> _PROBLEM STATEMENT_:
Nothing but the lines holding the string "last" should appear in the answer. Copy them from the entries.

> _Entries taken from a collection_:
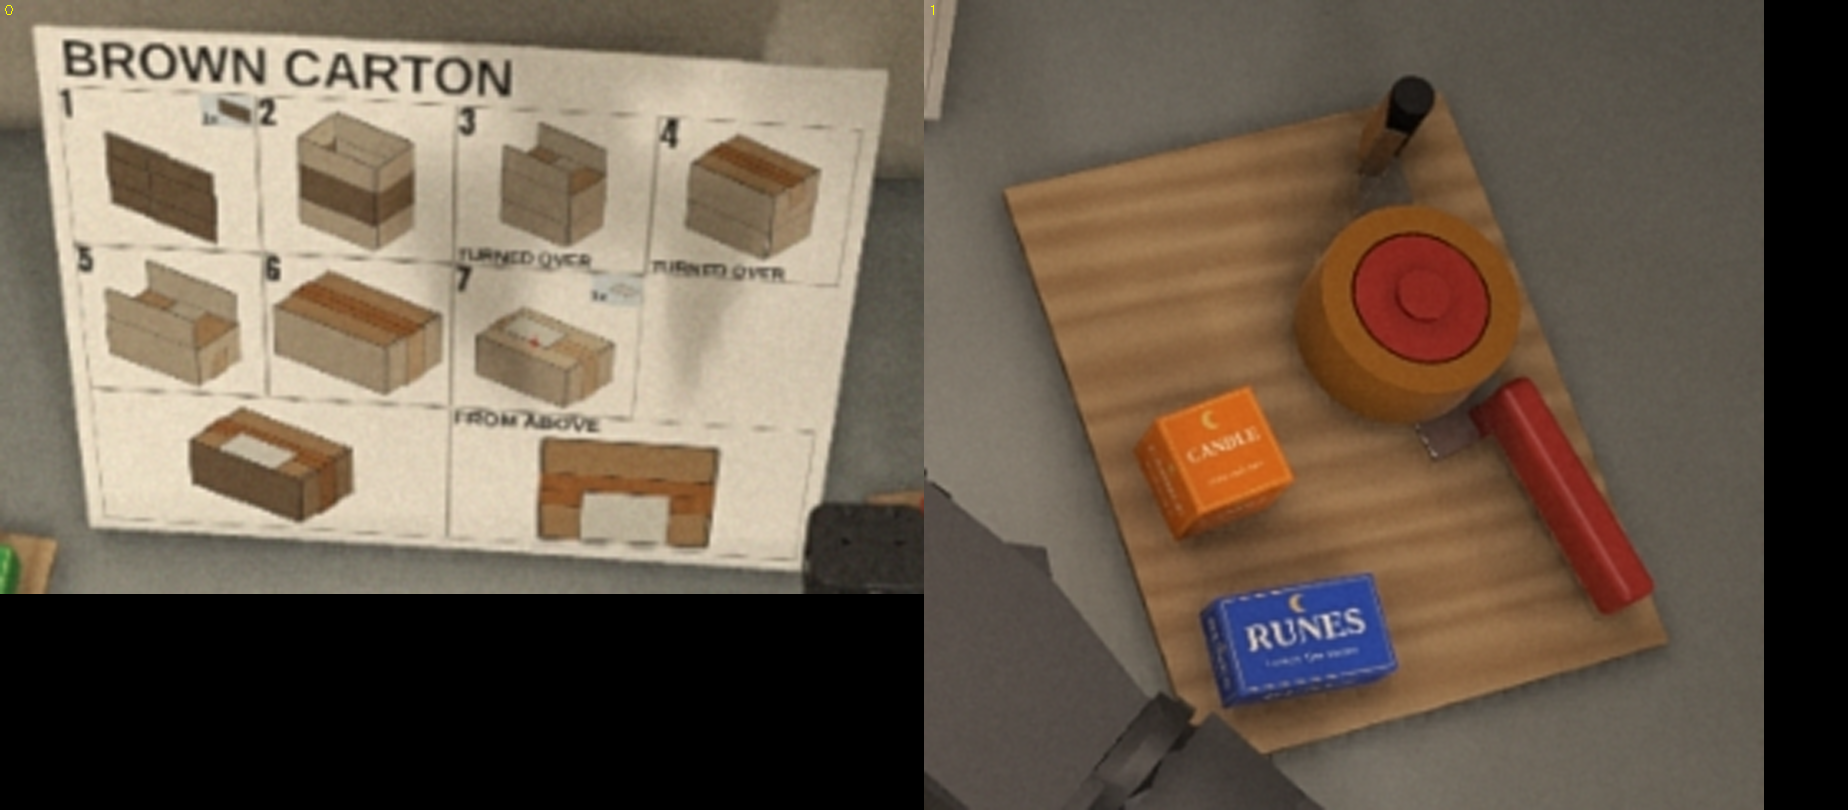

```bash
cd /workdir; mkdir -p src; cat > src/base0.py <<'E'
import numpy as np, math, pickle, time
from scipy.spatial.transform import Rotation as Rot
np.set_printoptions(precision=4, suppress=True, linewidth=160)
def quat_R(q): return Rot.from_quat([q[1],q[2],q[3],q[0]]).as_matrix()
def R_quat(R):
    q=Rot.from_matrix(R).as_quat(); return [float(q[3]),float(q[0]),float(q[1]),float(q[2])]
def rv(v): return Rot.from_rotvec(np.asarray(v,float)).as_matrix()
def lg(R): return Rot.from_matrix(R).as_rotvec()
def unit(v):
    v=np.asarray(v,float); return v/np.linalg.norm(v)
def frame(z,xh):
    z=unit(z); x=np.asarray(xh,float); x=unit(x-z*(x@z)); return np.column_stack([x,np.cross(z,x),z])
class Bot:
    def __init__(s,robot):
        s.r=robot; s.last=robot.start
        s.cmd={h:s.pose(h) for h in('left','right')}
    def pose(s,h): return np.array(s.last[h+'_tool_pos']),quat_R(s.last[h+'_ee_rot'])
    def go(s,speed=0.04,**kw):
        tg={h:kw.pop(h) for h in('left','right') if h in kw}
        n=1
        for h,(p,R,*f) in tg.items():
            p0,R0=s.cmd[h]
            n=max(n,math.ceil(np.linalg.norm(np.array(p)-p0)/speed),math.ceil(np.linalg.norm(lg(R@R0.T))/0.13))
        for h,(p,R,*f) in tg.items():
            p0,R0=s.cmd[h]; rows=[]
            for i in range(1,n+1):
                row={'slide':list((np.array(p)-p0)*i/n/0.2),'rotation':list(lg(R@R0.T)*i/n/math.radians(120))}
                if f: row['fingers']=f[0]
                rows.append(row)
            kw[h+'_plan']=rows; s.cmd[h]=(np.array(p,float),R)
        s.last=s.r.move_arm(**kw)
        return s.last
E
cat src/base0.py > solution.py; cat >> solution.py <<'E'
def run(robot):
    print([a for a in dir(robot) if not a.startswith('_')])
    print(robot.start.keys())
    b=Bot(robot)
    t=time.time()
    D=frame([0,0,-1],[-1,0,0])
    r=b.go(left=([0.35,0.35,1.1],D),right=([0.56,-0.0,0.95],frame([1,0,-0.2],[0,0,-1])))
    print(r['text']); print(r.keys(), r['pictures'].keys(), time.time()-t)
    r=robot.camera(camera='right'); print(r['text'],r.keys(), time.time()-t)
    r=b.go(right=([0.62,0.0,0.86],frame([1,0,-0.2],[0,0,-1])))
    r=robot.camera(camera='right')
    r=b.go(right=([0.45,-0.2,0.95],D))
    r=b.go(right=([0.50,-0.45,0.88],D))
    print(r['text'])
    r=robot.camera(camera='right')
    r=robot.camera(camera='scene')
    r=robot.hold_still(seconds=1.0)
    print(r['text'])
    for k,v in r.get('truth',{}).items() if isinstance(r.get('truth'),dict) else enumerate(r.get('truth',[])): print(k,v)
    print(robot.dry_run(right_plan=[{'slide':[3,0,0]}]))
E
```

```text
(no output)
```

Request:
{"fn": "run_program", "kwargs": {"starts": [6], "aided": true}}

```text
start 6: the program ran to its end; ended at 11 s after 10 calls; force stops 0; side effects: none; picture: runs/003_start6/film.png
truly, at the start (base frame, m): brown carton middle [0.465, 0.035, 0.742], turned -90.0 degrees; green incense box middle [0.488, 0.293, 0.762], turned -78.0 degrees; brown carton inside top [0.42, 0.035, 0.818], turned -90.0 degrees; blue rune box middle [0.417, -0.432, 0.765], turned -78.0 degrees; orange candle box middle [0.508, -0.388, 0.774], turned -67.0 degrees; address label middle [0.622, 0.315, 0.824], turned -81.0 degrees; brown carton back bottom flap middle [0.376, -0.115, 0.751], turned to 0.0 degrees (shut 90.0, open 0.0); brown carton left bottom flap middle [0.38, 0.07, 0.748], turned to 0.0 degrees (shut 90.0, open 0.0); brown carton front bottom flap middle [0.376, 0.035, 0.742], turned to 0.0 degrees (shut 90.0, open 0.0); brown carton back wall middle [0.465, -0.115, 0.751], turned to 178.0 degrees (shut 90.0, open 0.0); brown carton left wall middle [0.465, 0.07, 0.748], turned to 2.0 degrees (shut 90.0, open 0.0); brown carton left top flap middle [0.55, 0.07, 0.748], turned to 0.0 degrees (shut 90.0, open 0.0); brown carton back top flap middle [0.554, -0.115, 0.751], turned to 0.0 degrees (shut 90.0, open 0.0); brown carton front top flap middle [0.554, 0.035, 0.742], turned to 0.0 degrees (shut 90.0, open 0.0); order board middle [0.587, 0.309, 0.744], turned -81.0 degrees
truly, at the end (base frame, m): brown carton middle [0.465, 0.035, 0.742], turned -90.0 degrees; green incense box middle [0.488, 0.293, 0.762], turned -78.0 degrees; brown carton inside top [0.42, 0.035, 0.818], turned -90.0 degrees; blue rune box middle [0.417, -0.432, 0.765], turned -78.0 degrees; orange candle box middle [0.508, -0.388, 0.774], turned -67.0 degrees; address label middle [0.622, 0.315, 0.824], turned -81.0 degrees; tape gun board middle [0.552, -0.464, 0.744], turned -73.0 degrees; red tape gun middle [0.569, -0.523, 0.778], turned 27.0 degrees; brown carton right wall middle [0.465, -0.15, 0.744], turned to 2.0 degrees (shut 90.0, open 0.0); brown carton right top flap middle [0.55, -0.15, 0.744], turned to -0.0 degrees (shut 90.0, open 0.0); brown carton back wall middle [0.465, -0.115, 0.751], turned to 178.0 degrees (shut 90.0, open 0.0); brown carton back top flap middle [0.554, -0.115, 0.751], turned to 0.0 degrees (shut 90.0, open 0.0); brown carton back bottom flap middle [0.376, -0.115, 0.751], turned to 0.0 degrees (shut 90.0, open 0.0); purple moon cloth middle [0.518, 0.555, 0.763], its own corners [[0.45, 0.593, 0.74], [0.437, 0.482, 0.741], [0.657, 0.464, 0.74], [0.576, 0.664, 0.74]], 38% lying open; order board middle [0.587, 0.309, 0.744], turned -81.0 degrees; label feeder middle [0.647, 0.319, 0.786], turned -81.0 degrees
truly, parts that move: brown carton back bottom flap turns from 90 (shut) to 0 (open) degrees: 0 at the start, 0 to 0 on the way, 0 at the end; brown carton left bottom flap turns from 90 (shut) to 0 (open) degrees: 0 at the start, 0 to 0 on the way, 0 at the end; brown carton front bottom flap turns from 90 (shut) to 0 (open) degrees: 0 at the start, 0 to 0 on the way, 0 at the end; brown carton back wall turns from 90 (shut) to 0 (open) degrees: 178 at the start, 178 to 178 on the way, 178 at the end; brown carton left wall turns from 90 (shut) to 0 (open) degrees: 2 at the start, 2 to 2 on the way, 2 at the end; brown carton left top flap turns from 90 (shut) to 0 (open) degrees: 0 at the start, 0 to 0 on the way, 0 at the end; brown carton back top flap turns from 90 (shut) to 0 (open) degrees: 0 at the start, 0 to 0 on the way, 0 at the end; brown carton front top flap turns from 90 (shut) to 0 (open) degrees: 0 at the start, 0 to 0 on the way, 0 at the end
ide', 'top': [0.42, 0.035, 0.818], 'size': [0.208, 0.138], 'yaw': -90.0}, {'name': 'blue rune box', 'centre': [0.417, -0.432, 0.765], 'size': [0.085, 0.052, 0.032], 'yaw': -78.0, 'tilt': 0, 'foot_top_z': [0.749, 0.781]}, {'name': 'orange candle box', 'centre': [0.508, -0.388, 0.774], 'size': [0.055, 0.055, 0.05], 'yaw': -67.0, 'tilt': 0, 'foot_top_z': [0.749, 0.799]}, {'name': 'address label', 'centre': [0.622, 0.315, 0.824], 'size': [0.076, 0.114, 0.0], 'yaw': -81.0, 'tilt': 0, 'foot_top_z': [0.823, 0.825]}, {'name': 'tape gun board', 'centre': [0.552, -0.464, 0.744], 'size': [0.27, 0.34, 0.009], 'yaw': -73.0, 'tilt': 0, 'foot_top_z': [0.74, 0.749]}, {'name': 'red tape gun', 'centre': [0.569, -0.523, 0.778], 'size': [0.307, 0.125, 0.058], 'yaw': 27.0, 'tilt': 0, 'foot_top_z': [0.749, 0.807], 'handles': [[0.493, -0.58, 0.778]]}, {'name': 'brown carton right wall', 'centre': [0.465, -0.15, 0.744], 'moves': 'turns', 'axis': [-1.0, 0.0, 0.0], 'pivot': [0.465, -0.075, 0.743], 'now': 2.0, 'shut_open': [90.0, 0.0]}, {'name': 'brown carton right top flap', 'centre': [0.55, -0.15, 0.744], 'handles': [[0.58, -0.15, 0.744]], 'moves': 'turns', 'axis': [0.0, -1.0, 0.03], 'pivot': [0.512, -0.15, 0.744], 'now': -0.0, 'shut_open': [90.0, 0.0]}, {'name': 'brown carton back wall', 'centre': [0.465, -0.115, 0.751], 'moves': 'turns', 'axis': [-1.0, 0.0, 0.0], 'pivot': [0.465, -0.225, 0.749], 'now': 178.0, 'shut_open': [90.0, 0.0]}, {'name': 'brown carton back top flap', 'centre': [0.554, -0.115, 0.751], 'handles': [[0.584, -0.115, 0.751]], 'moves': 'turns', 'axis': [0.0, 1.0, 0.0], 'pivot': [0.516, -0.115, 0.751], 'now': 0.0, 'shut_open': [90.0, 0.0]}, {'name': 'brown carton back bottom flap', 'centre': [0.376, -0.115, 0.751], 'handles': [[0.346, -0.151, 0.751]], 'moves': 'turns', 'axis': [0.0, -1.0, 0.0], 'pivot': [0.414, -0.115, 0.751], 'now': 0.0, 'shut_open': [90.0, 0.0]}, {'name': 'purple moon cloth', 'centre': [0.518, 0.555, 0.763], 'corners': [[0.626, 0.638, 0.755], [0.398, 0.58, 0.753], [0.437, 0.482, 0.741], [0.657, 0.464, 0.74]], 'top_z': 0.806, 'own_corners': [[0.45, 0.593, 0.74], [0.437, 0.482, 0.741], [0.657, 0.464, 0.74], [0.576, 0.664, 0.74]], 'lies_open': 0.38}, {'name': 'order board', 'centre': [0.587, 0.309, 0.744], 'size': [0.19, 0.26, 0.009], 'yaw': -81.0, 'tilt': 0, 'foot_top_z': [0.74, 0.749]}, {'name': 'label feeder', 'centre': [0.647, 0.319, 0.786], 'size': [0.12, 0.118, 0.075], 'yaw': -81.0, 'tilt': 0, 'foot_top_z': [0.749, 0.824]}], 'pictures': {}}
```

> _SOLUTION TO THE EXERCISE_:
        s.r=robot; s.last=robot.start
    def pose(s,h): return np.array(s.last[h+'_tool_pos']),quat_R(s.last[h+'_ee_rot'])
        s.last=s.r.move_arm(**kw)
        return s.last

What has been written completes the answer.